What does it mean to be intentional in making change happen? What does it take?
One, that’s a multifaceted answer, but I think one of the major components that can help lead toward our community solving some of these things is an economic solution. Iowa itself is at least 15 to 20 years behind major cities, when it comes to economic mobility of Black and brown people, when it comes to the supplier diversity systems we have in our government infrastructure, when it comes to economic capitalization from banks and financial institutions, when it comes to supplier diversity efforts from our major corporations in our state. 

It really is beyond laughable. It almost brings you to tears when you actually understand the numbers of how poorly our state from a legislature standpoint and a government contracting standpoint, and our private corporations, has done with capitalization, economic opportunities for Black and brown people, when it comes to building generational wealth and providing viable capitalization for minority-owned businesses, let alone the economic status of women and Black and brown people professionally. Those statistics when you look at them are just quite shameful. People think that when they make small progress, that’s a good thing.

I’m looking at them and some other people are looking at them like you don’t understand how bad of a condition we’re in. It is nothing to celebrate even though there is progress, which is so far behind. … We’re very behind and the corporations are slow to change. Most of them have been dominated by straight white males. The infrastructure they have, the systems are created in these same spaces with the same kind of systems in place. It’s hard, even if you have some leadership that wants to change certain things. It’s hard to get their whole leadership team on board with diversity, equity and inclusion or even them taking viable steps to actually make a change. Our city barely even has a supplier system, let alone a supplier diversity system. … Companies that made a commitment to what the Greater Des Moines Partnership is trying to do, which is to help them connect and create systems to not only grow their systems internally but to grow their outreach externally with minority business communities. But we’re in 2022. This should have been done way long ago. 

For me, we’re not waiting. We’re trying to be the change that we want to see and I think that’s all you can do is just try to walk in your purpose. If you think part of your purpose as an individual in an organization is to help the company grow its supply chain, help them figure out their blind spots when it comes to how they can be better in serving diverse communities. If you think part of your purpose working for a financial institution is to help, give more home loans for minorities, Black and brown folks and immigrants.
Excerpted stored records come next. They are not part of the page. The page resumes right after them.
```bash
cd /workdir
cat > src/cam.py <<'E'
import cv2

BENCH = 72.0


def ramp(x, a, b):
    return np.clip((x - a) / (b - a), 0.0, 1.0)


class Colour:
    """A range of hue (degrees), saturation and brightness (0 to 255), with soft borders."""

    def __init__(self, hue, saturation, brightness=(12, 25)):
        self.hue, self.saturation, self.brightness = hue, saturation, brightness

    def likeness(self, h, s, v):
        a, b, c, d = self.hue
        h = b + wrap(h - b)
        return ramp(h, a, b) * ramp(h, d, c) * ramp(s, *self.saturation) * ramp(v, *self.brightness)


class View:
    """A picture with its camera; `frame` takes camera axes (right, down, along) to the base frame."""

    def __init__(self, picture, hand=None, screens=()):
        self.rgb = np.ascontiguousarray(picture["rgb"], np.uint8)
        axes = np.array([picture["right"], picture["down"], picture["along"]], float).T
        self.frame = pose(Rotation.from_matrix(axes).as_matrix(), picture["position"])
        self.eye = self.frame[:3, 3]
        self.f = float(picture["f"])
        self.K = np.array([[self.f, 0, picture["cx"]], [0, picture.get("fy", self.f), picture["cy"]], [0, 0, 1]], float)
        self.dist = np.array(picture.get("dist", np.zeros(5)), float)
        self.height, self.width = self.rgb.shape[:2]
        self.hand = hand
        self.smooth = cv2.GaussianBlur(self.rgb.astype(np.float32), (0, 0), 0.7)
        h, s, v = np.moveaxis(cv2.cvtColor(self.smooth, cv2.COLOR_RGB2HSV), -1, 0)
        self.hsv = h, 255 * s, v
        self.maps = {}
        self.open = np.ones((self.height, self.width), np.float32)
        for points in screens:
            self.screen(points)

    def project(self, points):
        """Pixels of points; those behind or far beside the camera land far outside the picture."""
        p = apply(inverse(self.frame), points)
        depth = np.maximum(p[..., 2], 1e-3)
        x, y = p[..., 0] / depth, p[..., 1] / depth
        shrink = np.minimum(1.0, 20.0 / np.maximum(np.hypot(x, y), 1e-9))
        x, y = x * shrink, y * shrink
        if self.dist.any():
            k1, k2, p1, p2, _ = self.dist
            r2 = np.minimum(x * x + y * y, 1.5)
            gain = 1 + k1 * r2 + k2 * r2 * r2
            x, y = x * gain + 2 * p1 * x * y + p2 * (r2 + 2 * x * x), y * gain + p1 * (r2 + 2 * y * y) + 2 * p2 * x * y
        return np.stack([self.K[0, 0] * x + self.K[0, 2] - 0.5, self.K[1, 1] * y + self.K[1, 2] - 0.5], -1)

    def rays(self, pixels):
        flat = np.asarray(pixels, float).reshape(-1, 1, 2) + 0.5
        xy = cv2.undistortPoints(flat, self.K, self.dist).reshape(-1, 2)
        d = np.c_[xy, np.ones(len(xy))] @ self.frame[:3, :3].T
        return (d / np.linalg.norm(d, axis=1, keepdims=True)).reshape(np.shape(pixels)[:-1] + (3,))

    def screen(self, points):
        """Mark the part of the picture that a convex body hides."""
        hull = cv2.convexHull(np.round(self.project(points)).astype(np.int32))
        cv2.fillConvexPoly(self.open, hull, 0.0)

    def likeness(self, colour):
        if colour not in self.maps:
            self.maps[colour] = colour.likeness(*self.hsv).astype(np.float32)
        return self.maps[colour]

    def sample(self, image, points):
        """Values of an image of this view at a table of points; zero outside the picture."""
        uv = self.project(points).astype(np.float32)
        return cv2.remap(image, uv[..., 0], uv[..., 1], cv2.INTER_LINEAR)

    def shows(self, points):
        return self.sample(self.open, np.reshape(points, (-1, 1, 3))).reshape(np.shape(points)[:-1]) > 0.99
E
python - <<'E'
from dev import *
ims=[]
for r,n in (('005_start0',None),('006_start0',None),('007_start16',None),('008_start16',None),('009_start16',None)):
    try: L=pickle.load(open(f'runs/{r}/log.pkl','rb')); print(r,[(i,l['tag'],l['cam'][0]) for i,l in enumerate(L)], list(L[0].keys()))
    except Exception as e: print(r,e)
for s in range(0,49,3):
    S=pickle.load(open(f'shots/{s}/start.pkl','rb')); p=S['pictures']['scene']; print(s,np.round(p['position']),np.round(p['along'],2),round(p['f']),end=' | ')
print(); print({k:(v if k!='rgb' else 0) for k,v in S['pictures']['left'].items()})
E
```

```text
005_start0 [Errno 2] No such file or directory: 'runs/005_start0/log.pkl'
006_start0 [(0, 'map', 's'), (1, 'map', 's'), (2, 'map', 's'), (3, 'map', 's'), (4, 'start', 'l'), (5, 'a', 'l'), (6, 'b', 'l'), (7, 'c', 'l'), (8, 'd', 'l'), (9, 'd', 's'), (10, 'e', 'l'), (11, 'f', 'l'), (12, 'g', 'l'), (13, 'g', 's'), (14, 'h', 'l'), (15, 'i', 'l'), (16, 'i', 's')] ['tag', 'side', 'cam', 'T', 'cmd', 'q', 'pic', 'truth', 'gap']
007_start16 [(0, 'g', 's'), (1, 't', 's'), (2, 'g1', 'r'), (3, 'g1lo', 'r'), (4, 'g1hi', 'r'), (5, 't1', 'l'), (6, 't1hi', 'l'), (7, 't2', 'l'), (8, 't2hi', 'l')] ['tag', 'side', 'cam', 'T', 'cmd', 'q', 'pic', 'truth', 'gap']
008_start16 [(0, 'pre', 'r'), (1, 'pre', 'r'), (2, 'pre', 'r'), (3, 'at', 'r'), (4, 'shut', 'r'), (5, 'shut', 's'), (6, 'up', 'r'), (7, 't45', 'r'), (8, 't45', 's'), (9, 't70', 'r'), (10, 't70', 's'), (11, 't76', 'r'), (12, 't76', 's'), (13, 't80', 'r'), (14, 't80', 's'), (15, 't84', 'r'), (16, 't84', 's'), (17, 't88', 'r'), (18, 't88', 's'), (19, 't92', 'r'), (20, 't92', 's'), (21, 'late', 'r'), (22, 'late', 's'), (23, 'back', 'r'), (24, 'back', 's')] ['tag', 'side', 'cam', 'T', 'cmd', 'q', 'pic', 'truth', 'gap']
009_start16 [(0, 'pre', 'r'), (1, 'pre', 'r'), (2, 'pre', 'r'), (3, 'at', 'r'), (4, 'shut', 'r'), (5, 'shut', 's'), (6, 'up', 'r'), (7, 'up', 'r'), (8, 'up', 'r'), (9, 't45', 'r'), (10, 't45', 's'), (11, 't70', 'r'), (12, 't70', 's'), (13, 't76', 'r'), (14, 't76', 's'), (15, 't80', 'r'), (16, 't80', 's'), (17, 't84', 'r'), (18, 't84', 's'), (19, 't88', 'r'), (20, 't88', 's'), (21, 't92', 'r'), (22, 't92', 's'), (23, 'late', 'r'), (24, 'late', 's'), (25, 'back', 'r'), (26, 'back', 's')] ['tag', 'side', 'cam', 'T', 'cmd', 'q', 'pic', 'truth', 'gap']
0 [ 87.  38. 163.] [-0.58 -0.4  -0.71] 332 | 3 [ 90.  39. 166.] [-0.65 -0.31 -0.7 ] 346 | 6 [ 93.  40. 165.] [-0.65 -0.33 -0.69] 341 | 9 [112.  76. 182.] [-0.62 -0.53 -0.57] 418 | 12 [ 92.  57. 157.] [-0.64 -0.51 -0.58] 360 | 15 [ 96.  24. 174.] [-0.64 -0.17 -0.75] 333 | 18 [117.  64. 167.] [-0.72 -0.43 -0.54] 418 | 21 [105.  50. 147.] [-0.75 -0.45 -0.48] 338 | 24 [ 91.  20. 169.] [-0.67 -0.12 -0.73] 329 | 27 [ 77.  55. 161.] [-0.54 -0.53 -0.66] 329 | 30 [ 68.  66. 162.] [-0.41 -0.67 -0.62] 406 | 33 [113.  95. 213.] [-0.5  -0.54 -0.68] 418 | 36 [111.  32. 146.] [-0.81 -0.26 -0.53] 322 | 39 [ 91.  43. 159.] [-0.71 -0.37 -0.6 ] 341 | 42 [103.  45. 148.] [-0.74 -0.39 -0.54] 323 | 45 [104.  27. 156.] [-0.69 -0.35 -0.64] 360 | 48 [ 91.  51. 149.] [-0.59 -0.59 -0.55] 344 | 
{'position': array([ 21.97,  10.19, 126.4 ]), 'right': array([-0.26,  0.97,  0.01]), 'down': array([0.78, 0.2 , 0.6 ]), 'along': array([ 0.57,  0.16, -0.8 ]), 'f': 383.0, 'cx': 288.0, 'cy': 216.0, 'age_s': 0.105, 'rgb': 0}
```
Walk in your purpose, because it’s through people that changes can happen with organizations. 

What role do you see for Cocoa Creative in the business community moving forward?
For me, I’m just going to continue being anywhere I can to help any entrepreneur, especially those who I identify with. I love people, and I want to help add value to anyone who’s seeking to grow as an entrepreneur and as a person. When it comes to where I see Cocoa adding value, at least in the Des Moines community, I see us being an example of what a great company can do that represents this city well, because we have and will continue to have great clients all around the country. When they say, “We work with Cocoa Creative” I want people to be like, “That’s our hometown team. That’s our hometown company.” With us being the largest Black-owned agency, certainly in the state, I want us to continue to be a great partner for corporations to look to for a great solution for branding, for strategy and to help them implement their creative needs when it comes to the things that we specialize in. It may not be on the actual execution of those things. It may be in the strategy for how they can get to where they want to be, but we’re able to be a great partner that helps complement that.